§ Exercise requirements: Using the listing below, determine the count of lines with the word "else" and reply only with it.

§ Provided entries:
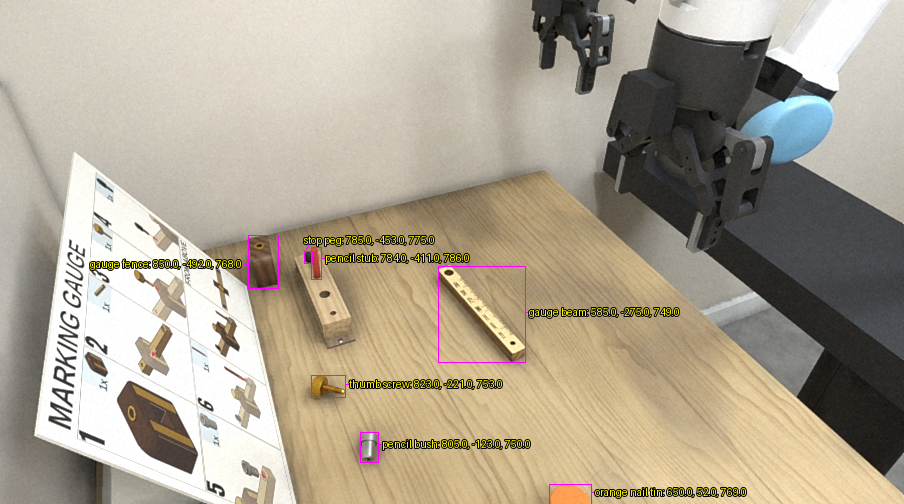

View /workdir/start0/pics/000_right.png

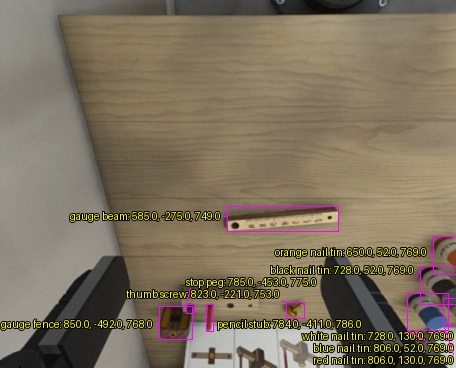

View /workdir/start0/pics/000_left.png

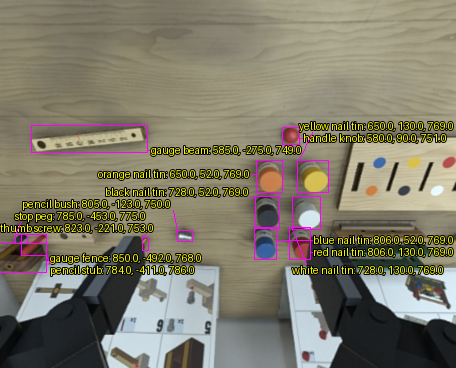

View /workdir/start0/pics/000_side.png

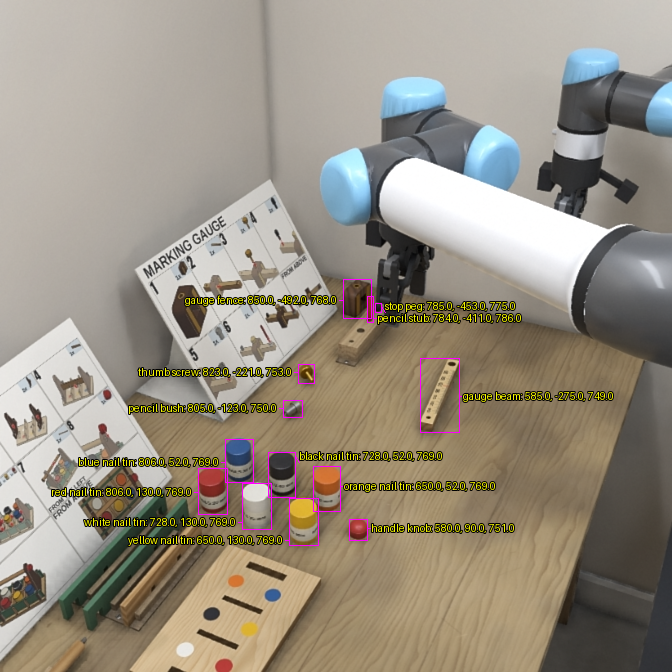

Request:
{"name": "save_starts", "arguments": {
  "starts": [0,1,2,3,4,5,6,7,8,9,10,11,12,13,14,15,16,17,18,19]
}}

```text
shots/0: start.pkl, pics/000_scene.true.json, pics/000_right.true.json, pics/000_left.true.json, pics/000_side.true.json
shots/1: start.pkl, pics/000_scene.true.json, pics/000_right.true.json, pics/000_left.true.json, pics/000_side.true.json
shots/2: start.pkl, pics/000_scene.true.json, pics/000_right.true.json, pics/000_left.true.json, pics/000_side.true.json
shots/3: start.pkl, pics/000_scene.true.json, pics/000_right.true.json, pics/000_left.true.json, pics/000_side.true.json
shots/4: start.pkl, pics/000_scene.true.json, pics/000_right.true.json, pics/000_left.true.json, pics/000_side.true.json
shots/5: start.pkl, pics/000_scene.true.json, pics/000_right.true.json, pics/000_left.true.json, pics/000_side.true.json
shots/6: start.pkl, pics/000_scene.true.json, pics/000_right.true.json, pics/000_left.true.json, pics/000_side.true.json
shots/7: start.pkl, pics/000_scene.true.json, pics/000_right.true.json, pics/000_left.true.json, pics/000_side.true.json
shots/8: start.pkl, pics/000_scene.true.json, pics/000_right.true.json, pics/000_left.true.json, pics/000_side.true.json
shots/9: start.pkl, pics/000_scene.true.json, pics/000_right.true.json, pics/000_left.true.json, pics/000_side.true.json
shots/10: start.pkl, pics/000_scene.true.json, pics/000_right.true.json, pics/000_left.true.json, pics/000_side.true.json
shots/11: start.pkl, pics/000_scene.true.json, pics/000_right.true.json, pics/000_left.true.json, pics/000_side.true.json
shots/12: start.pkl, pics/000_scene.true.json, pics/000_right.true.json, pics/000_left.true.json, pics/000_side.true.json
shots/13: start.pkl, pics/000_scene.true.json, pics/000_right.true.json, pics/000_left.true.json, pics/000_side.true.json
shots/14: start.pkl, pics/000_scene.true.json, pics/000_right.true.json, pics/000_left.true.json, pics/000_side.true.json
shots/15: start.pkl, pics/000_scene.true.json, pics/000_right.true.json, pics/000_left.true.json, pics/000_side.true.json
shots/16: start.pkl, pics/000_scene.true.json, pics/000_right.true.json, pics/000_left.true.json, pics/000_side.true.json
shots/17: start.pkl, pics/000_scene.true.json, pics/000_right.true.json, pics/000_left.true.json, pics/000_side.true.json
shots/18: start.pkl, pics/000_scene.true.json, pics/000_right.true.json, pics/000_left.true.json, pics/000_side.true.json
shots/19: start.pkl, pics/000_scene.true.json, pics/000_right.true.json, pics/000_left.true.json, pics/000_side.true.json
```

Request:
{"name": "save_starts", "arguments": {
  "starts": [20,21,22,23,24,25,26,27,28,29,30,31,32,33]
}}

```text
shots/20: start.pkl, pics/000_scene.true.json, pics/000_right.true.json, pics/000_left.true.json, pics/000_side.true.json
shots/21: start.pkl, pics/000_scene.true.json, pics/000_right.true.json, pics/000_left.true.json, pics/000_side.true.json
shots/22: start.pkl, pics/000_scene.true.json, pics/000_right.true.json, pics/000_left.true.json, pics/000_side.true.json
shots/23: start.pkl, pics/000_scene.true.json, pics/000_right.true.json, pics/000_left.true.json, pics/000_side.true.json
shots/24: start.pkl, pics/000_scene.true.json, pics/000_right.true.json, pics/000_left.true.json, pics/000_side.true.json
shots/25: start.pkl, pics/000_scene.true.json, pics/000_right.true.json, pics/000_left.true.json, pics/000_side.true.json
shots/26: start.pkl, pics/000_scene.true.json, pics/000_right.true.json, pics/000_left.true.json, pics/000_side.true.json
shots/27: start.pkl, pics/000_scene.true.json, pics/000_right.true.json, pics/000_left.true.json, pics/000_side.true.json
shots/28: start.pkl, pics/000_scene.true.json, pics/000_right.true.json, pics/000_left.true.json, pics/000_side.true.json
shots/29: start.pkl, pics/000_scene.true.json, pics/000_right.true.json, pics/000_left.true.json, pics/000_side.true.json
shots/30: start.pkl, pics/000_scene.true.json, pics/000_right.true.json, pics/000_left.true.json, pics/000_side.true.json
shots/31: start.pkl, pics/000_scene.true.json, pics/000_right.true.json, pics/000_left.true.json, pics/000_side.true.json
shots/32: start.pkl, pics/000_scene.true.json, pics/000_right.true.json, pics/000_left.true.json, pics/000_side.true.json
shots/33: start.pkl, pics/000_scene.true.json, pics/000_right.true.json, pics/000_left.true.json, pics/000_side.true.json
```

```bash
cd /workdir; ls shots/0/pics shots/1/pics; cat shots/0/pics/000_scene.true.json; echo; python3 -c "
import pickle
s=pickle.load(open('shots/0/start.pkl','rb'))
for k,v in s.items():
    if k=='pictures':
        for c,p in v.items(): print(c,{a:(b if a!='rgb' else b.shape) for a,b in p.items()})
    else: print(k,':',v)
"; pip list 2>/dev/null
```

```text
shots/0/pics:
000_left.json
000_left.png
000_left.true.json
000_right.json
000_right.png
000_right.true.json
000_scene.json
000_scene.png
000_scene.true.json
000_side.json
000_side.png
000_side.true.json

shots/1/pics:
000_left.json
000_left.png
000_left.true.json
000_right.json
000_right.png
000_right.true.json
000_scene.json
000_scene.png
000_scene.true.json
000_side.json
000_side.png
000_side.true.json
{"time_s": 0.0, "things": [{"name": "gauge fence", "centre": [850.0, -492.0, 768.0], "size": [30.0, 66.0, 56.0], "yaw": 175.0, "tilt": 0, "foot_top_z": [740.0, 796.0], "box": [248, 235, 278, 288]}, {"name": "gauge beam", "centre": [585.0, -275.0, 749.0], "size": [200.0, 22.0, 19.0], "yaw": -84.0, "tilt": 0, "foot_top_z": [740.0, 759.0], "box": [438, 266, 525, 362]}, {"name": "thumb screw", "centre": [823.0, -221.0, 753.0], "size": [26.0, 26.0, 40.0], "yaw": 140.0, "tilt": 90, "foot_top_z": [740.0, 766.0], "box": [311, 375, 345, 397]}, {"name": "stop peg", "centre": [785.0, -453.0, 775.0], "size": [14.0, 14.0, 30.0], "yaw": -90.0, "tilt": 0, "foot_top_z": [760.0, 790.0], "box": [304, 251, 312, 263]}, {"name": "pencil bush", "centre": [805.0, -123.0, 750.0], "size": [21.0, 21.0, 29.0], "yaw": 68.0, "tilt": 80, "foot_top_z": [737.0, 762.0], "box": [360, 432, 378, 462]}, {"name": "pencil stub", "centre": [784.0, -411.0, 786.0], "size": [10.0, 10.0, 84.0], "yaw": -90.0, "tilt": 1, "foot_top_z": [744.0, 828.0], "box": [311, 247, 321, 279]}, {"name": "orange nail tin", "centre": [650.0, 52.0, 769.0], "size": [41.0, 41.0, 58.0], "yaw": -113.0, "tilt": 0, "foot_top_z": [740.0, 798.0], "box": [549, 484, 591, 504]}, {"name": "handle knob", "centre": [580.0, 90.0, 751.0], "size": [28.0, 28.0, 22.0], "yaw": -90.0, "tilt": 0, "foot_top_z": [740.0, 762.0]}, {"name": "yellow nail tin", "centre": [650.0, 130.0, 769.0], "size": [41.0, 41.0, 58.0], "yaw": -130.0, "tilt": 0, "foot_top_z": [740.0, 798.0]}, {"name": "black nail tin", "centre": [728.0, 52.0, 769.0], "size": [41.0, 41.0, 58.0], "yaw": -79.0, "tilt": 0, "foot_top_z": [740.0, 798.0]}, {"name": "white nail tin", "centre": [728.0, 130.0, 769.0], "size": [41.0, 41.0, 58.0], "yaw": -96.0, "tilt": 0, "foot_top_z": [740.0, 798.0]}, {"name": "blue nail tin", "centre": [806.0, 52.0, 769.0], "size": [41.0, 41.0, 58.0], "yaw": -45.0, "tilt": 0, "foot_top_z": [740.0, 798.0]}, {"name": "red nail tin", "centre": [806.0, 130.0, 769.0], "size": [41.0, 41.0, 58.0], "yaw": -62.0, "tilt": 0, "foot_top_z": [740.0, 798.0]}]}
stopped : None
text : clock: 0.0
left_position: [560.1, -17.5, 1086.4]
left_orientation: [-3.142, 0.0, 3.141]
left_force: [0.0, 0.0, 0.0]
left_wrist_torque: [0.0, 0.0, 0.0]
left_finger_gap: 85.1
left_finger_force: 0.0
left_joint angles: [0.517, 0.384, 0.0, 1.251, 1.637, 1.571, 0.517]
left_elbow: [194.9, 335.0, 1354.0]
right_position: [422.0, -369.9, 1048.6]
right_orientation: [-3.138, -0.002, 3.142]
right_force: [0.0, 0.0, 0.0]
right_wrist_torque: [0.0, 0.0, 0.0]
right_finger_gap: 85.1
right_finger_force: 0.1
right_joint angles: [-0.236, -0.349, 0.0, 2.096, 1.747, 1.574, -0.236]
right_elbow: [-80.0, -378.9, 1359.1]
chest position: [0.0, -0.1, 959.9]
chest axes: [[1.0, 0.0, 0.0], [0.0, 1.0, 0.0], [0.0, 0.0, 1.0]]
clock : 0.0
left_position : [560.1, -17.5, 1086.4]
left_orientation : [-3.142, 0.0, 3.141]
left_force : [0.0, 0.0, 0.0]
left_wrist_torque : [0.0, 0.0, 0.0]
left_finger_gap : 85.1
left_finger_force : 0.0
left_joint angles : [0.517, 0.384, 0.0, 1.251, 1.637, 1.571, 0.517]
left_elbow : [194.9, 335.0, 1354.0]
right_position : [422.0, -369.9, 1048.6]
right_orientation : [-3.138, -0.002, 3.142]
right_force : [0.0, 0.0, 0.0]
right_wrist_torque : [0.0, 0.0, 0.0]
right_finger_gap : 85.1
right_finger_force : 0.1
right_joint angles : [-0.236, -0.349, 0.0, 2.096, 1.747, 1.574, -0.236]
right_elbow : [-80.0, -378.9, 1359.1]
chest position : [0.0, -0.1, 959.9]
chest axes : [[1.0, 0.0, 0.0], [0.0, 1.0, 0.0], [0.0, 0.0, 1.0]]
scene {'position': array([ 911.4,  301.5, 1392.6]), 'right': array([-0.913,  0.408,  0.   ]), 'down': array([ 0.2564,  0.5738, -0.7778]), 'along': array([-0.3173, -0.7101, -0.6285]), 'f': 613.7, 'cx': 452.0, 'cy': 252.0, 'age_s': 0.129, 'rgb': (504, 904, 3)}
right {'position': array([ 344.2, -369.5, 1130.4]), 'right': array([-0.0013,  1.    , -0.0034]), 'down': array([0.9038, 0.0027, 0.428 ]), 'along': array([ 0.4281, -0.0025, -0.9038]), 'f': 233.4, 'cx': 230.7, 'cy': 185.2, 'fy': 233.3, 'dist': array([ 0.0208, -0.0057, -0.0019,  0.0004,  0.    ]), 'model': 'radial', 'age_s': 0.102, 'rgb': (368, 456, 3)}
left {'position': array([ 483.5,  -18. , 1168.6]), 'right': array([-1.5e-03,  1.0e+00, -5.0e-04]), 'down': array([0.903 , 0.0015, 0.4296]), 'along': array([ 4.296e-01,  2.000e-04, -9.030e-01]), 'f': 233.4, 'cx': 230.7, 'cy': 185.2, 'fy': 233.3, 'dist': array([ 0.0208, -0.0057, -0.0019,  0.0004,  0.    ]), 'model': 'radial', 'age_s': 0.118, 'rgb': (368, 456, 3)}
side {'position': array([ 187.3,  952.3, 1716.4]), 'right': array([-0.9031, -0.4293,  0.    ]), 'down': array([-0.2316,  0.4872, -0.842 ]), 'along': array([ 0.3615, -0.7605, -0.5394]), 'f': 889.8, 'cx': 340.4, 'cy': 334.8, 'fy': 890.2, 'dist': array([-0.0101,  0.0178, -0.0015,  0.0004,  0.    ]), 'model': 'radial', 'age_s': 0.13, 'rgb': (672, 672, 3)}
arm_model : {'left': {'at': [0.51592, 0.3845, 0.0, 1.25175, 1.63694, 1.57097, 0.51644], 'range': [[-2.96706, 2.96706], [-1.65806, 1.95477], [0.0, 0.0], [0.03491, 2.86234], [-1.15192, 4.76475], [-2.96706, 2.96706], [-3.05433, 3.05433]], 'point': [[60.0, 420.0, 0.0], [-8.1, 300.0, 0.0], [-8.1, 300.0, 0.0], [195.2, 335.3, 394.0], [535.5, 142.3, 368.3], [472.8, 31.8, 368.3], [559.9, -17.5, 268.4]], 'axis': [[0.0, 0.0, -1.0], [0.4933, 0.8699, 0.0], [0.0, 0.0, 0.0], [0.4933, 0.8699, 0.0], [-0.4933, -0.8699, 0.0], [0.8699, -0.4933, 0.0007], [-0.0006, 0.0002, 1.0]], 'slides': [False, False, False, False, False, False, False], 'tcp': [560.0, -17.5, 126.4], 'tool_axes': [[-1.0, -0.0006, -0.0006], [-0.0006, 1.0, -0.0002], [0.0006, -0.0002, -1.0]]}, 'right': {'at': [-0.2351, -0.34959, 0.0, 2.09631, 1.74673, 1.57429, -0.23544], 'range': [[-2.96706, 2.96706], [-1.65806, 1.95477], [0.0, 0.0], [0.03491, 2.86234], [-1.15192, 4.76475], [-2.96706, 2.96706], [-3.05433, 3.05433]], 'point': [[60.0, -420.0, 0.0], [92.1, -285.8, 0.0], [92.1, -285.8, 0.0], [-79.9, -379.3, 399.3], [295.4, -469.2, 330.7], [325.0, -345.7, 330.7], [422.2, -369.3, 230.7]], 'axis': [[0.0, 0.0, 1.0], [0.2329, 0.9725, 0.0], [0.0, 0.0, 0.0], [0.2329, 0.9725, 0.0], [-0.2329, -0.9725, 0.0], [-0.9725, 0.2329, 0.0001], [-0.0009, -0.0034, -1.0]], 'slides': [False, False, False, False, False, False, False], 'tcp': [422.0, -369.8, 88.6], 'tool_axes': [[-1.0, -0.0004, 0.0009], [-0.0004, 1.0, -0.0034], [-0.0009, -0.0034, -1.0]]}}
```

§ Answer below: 2